ClanFintan habló con tanta seguridad que yo lo miré sorprendida.
– ¿Cómo lo sabes?
Él se disculpó con una sonrisa.
– Te lo explicaré más tarde.
Se volvió hacia Dougal y continuó:
– Quédate aquí con lady Rhiannon mientras nosotros volvemos al castillo para terminar lo que hay que hacer.
Yo iba a protestar, pero él me puso en un dedo sobre los labios para acallar mis protestas.
– Avanzaremos más rápidamente si esperas aquí. No quiero estar en el castillo después del anochecer.
Yo tuve que darle la razón en aquello.
– Cuida de ella -le ordenó a Dougal. Después me dio un beso rápido en el dorso de la mano y se marchó hacia el castillo. Yo no envidiaba la tarea que lo estaba esperando.
– Mi señora -dijo Dougal con timidez-, ¿puedo ofreceros un poco de vino? -me preguntó, y me ofreció un odre que llevaba colgado de la espalda.
– Sí, gracias.
Un buen sorbo y volví a mirar hacia el castillo. Veía cómo los centauros arrastraban los cuerpos hacia el interior de las murallas. Habían interrumpido la comida de los pájaros, que ahora volaban sobre el castillo en círculos, emitiendo graznidos de protesta. Aparté la mirada de aquella escena truculenta y fijé los ojos en el mar salpicado de espuma blanca. Cerca del borde del acantilado había unas rocas escarpadas, y yo tuve el deseo repentino de subir a ellas y dejar que la brisa salada se llevara el olor a muerte de mi ropa.
Sólo había dado un par de pasos cuando me di cuenta de que Dougal me seguía.
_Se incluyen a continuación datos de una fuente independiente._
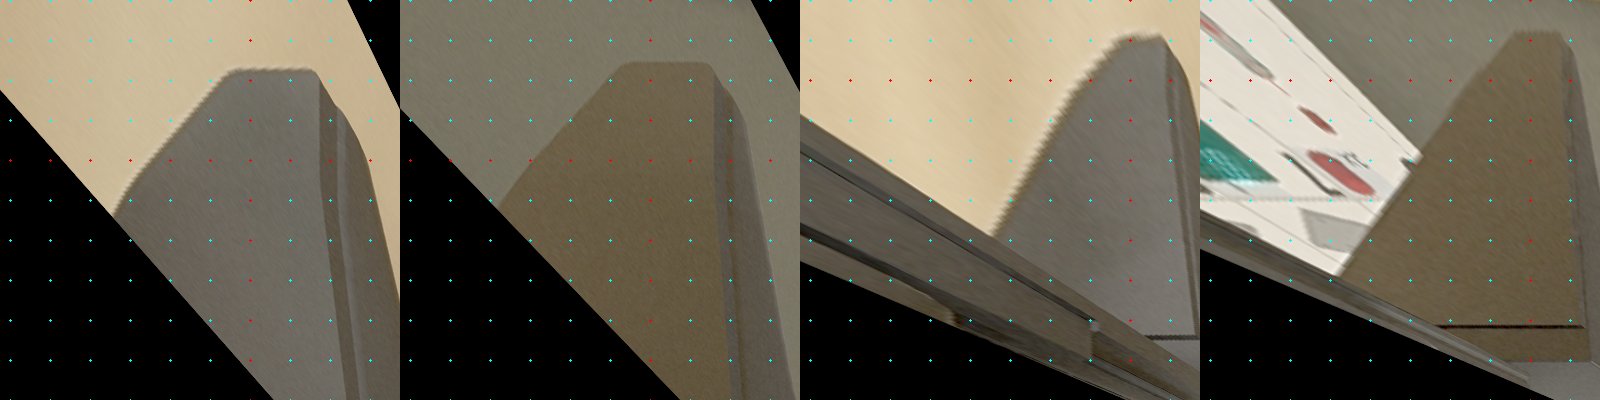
Le hablé sin darme la vuelta.
– Sólo voy a sentarme en una de aquellas rocas.
Lo miré, y por su expresión, me pareció que dudaba de mis intenciones.
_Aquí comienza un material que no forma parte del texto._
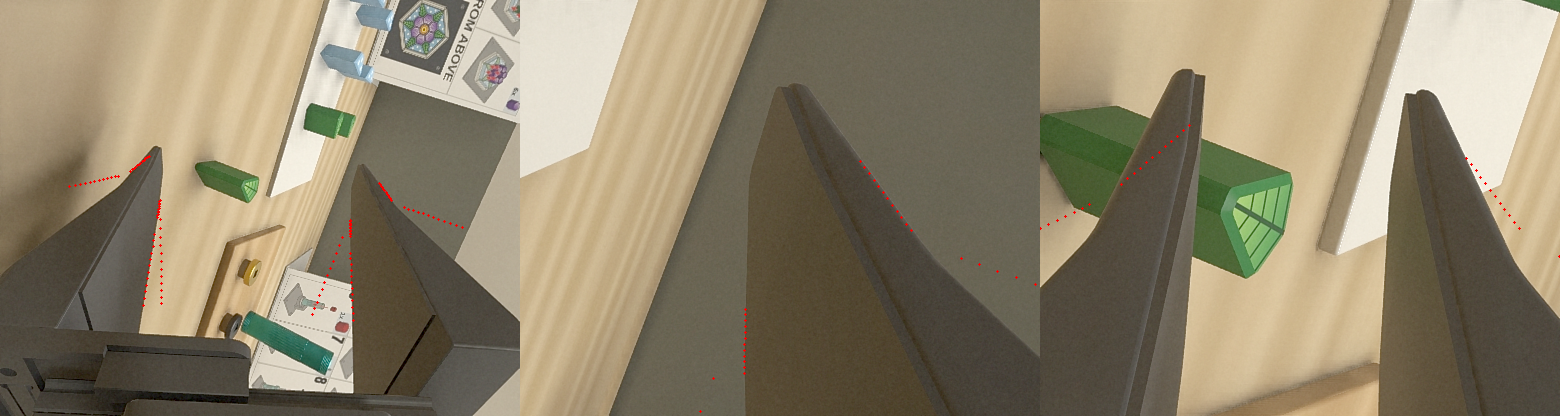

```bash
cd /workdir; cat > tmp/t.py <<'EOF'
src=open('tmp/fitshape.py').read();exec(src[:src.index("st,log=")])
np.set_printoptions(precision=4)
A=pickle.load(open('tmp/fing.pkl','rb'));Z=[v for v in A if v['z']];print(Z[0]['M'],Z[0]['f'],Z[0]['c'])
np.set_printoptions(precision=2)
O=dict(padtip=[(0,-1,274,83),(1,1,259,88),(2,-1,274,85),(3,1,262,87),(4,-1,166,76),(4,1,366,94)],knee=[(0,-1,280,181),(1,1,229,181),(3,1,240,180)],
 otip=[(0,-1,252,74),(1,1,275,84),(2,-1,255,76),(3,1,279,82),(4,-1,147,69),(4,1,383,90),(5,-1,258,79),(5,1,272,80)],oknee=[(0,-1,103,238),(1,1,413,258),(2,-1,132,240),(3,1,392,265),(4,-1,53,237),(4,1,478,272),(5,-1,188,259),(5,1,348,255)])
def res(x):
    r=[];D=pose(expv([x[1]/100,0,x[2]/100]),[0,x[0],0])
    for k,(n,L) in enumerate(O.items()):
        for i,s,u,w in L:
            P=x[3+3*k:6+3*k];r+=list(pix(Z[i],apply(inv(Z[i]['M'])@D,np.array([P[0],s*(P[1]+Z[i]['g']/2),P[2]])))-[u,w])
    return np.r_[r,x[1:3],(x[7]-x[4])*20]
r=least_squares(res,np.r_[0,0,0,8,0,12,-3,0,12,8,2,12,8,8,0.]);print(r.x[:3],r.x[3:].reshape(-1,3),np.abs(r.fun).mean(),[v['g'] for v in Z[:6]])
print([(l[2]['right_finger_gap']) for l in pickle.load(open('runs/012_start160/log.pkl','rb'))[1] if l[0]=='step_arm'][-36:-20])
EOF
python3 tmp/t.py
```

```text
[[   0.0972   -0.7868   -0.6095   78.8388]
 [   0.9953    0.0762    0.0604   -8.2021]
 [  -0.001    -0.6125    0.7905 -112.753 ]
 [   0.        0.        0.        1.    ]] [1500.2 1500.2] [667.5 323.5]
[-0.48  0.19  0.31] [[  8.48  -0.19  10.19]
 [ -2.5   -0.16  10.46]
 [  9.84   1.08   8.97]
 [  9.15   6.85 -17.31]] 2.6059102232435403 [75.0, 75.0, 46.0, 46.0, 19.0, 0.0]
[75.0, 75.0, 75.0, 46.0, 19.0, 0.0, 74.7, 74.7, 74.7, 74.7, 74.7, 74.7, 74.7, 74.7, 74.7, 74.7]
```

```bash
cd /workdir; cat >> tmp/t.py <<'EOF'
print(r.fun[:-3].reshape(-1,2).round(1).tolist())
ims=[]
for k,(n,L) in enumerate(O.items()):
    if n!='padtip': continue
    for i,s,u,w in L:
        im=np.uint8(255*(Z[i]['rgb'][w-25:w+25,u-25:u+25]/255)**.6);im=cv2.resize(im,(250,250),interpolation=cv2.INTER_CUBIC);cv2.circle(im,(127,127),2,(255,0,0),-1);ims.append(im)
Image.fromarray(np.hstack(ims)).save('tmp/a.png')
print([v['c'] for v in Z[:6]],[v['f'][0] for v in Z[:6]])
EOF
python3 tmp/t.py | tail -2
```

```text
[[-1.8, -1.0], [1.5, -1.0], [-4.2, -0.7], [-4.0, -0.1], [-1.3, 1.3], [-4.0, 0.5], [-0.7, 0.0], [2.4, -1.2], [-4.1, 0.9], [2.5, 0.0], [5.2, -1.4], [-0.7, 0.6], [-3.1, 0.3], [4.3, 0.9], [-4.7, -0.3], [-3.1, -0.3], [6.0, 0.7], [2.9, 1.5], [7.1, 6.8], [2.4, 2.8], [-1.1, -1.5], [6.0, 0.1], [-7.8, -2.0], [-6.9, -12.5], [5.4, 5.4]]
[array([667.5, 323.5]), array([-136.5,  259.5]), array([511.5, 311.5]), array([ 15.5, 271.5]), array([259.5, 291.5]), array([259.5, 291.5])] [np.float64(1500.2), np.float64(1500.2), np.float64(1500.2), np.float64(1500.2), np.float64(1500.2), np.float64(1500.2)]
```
– Te prometo que no me voy a tirar al mar. Me quedaré donde puedas verme.
Las rocas eran mucho más lisas de lo que parecían desde la distancia y me costó encontrar salientes a los que agarrarme. Conseguí subir a uno de los peñascos más pequeños. Frente al mar me solté el pelo y agité la cabeza. Después cerré los ojos. La brisa del océano sacudió mi cabello y me lo levantó de los hombros. Me pasé los dedos entre los mechones intentando deshacerme de aquel olor. Tomé otro trago de vino y recé a Dios, o a Epona, o a quien fuera, en agradecimiento por haber llenado el mundo de uvas.
Abrí los ojos lentamente, y tuve que entornarlos contra la brisa insistente. La costa que había a los pies del acantilado era salvaje y peligrosa. Las olas rompían violentamente contra las rocas afiladas. No había playa. El sol había comenzado a descender por el cielo y, mientras yo lo miraba besó la superficie del agua, volviéndola violeta y rosa. La suave belleza de la puesta del sol fue algo inesperado, y contuve el aliento de placer.